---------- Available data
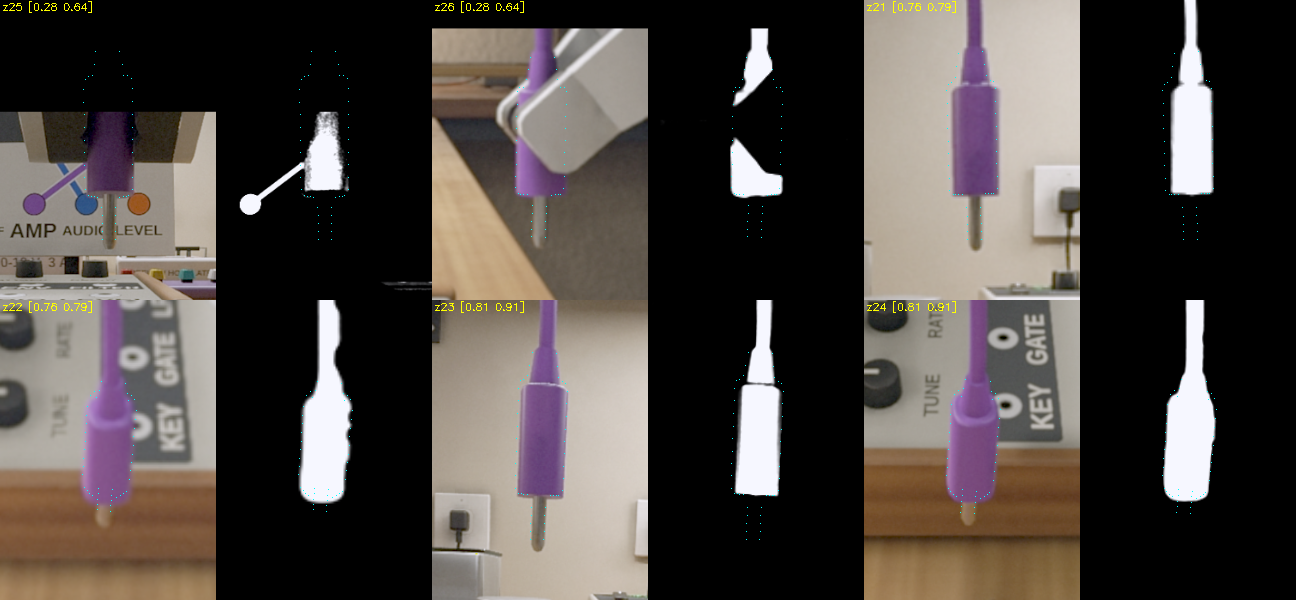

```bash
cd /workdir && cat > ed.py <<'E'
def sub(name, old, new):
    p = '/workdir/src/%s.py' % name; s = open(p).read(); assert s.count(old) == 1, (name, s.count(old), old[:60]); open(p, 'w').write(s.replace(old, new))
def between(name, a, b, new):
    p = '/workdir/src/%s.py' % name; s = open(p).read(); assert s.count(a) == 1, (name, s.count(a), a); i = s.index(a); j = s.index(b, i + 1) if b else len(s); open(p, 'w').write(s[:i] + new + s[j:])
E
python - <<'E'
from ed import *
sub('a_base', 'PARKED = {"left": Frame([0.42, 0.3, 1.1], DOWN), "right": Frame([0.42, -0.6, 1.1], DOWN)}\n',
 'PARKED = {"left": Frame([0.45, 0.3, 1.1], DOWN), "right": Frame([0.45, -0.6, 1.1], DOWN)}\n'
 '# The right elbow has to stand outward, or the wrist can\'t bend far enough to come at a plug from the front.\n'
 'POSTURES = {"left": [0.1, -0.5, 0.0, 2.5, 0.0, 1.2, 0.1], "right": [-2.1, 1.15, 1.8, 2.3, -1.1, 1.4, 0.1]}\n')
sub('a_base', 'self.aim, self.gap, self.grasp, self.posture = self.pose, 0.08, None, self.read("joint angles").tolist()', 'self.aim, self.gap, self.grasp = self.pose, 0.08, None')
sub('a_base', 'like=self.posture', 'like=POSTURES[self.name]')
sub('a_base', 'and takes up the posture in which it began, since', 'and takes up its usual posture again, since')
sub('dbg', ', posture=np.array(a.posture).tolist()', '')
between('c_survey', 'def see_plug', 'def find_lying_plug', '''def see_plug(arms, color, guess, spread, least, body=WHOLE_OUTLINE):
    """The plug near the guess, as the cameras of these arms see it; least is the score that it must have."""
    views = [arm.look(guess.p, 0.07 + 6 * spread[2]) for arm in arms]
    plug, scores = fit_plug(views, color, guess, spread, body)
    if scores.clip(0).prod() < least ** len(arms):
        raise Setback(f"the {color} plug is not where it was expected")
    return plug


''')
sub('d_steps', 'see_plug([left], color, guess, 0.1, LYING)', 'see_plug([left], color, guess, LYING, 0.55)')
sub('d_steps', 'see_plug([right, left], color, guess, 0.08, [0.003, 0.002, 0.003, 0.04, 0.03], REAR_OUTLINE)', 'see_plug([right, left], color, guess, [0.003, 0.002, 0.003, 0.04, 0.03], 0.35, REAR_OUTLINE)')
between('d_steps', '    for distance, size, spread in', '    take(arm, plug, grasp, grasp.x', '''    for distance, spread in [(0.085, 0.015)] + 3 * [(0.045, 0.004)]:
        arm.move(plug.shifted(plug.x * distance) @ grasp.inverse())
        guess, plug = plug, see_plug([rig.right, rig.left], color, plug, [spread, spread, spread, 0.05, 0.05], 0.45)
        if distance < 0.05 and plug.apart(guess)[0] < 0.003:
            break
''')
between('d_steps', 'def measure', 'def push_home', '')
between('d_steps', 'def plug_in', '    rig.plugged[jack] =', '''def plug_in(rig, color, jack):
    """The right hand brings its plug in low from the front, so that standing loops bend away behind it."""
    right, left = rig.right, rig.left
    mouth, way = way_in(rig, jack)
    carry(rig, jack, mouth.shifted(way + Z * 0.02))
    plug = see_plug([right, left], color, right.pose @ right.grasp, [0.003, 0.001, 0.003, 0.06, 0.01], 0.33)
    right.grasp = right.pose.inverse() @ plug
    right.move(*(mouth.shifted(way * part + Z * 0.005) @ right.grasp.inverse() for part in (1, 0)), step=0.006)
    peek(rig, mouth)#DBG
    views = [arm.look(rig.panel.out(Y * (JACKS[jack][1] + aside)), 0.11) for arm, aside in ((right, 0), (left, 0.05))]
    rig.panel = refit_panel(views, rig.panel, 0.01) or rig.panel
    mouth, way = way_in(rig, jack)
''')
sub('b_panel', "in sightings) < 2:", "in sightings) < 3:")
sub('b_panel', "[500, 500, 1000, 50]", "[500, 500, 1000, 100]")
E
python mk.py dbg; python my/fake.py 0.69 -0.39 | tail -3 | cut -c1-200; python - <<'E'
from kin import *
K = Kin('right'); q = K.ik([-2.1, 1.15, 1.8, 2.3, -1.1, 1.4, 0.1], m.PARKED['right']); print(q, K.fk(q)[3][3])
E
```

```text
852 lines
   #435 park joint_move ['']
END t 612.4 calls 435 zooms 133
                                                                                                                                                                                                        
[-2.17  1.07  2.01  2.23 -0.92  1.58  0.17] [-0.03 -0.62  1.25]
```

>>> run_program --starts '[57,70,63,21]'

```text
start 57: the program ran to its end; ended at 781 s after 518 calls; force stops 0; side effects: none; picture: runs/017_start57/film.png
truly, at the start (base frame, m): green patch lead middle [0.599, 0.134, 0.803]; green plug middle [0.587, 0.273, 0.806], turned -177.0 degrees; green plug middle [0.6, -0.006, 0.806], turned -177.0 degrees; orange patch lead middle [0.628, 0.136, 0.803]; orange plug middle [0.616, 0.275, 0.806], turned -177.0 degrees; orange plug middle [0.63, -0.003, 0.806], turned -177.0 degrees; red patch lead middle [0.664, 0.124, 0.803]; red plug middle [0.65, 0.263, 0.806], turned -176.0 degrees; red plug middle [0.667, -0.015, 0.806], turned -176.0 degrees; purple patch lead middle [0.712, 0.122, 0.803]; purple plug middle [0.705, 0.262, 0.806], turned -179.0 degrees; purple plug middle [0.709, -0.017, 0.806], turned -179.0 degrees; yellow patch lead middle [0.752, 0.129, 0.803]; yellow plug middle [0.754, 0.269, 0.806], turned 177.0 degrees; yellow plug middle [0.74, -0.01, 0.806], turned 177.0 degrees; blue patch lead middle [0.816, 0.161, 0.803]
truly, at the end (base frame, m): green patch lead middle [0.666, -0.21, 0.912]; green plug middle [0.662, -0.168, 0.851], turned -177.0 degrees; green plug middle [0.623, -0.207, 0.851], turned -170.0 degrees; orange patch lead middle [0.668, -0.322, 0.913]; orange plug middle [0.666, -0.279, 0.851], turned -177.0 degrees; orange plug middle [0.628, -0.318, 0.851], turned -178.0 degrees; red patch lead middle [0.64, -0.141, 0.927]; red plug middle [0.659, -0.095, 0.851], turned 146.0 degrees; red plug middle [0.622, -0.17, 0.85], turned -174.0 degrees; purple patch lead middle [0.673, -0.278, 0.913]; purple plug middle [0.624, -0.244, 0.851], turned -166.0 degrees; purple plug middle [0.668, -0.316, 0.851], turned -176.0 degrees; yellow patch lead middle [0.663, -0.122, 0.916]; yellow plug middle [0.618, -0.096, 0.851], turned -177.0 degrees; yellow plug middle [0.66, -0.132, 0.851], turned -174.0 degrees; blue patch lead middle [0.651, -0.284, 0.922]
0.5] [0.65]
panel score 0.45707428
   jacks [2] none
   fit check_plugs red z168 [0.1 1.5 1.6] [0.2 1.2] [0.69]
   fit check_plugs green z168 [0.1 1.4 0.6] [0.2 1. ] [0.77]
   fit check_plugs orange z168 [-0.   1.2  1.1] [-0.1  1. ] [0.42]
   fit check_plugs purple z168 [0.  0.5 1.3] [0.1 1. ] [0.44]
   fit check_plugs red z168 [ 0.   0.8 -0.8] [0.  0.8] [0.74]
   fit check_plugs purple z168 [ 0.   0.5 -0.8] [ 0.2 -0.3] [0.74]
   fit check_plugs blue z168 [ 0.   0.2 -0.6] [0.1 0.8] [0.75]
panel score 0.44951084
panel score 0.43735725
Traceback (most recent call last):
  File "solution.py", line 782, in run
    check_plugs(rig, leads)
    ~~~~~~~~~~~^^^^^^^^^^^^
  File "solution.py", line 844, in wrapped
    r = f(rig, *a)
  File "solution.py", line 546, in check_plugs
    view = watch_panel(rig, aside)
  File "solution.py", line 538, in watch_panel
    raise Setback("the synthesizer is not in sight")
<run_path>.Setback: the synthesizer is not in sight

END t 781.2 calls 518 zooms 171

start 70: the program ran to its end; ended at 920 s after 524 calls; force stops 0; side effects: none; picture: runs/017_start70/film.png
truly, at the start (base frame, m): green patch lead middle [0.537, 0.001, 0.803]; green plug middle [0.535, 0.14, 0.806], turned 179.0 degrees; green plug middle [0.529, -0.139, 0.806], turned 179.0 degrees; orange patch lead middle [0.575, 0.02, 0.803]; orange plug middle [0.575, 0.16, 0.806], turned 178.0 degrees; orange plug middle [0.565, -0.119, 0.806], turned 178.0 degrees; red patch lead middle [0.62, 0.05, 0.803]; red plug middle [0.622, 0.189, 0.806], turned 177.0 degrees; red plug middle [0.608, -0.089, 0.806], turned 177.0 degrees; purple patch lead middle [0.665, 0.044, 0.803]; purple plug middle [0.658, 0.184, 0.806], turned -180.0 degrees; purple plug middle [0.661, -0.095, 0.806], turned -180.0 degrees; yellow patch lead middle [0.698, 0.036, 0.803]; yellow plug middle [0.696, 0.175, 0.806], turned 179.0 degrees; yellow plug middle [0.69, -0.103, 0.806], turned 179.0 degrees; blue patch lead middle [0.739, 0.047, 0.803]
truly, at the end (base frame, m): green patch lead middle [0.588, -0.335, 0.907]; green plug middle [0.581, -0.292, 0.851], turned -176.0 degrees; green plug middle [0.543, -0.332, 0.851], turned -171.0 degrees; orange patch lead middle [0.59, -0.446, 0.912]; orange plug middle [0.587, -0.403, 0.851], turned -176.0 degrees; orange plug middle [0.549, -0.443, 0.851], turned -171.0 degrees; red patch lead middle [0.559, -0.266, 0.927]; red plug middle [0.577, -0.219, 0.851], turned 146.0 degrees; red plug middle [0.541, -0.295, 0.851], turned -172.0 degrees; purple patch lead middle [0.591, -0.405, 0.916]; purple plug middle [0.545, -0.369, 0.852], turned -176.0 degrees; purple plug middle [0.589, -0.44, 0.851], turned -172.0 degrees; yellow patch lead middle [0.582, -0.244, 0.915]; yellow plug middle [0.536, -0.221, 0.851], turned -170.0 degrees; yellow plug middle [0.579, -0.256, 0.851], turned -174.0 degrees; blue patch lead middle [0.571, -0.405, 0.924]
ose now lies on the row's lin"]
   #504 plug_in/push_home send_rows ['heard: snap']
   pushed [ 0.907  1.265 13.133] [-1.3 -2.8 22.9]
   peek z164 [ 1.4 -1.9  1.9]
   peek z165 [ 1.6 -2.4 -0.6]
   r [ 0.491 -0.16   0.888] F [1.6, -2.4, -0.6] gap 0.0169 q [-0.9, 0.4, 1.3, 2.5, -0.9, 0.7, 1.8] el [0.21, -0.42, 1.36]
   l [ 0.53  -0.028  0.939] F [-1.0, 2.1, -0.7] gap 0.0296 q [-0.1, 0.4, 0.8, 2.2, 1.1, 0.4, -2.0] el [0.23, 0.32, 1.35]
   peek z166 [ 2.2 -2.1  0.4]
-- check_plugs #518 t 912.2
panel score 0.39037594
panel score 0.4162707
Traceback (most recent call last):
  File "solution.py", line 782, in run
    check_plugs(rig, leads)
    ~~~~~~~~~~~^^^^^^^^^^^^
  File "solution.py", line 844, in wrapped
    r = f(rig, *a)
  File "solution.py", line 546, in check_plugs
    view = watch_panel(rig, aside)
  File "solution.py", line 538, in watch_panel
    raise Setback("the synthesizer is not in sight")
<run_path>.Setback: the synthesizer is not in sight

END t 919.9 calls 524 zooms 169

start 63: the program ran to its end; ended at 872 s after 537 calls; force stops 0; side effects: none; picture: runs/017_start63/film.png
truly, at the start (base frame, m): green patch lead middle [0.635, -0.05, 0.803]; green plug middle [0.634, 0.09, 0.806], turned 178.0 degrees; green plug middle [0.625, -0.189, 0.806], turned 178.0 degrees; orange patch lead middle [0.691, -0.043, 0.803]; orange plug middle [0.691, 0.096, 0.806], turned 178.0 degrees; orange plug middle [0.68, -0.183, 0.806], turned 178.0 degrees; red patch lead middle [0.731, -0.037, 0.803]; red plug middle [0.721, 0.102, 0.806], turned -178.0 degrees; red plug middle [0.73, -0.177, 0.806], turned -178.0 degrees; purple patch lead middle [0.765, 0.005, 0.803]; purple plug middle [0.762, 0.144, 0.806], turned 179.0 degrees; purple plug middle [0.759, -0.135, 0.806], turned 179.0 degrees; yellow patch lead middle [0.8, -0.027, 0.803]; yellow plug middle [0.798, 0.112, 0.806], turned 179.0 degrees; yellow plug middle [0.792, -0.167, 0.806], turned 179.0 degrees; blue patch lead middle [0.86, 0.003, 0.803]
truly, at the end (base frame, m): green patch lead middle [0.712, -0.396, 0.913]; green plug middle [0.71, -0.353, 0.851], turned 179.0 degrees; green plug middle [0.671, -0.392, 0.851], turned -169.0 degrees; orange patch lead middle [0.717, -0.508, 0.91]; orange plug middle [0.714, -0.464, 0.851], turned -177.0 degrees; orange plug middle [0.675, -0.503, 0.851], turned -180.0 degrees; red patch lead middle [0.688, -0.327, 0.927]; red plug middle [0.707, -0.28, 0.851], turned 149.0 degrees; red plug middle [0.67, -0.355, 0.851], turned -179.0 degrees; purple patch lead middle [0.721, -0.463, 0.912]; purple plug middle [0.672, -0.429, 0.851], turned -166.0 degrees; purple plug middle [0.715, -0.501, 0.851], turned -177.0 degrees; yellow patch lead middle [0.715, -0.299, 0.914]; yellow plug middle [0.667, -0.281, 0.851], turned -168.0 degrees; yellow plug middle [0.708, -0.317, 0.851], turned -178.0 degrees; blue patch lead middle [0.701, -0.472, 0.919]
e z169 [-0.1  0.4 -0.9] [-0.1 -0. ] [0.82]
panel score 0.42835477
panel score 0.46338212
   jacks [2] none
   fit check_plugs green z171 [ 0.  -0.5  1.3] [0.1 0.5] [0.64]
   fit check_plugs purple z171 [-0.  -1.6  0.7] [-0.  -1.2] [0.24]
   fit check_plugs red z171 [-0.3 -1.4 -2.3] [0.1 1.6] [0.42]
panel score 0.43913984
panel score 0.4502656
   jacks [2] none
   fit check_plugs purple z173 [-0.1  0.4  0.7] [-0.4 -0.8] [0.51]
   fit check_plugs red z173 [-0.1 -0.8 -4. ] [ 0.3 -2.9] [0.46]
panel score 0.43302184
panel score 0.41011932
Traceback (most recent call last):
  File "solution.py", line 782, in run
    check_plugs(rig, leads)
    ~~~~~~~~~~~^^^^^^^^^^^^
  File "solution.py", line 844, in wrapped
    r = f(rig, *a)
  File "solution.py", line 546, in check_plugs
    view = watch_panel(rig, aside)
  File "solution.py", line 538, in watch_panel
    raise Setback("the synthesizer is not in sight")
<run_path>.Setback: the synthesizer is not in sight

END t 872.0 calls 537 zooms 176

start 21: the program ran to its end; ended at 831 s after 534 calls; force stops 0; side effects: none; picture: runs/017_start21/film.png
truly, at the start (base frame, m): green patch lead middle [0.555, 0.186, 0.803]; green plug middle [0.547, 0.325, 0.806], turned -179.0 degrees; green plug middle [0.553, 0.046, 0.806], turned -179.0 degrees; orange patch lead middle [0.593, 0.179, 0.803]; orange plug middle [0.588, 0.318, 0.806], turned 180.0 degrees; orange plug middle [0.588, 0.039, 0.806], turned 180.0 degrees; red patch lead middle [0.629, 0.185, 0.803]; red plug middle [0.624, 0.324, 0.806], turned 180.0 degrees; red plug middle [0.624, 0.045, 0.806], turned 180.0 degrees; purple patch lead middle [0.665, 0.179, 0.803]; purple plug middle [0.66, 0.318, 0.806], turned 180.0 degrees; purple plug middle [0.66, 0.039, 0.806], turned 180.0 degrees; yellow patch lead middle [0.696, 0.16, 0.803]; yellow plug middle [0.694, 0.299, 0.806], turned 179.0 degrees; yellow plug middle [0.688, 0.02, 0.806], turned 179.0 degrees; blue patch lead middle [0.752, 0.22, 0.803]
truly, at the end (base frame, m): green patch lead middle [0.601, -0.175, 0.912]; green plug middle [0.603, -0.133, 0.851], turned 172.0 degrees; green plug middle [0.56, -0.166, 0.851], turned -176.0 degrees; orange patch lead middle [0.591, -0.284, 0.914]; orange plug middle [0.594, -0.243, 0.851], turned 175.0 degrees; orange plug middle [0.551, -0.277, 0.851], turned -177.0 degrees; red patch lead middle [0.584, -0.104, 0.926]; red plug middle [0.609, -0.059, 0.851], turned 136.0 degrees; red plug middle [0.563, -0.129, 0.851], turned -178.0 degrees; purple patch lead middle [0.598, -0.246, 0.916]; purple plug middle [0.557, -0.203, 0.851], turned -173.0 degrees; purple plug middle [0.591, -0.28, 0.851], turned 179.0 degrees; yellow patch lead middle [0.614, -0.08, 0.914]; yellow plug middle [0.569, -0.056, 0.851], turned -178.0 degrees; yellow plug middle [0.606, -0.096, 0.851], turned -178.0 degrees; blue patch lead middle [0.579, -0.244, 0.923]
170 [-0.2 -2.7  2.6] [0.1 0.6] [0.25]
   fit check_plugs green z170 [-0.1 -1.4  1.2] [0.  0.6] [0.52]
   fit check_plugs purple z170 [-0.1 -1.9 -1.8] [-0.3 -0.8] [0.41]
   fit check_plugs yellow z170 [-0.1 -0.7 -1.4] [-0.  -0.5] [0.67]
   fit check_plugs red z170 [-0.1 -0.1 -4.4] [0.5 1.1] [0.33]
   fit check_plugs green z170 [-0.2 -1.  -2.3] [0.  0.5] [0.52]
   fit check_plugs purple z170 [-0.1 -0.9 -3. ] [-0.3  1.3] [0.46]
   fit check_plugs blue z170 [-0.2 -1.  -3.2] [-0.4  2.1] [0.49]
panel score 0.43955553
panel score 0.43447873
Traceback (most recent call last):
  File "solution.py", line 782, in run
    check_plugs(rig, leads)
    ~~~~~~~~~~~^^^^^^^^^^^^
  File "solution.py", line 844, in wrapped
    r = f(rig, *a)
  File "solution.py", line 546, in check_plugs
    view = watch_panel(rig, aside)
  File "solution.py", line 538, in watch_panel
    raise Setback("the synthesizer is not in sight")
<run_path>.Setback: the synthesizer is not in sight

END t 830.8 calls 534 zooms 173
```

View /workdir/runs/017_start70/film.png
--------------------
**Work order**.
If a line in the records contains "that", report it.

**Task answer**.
    """The plug near the guess, as the cameras of these arms see it; least is the score that it must have."""
    """The right hand brings its plug in low from the front, so that standing loops bend away behind it."""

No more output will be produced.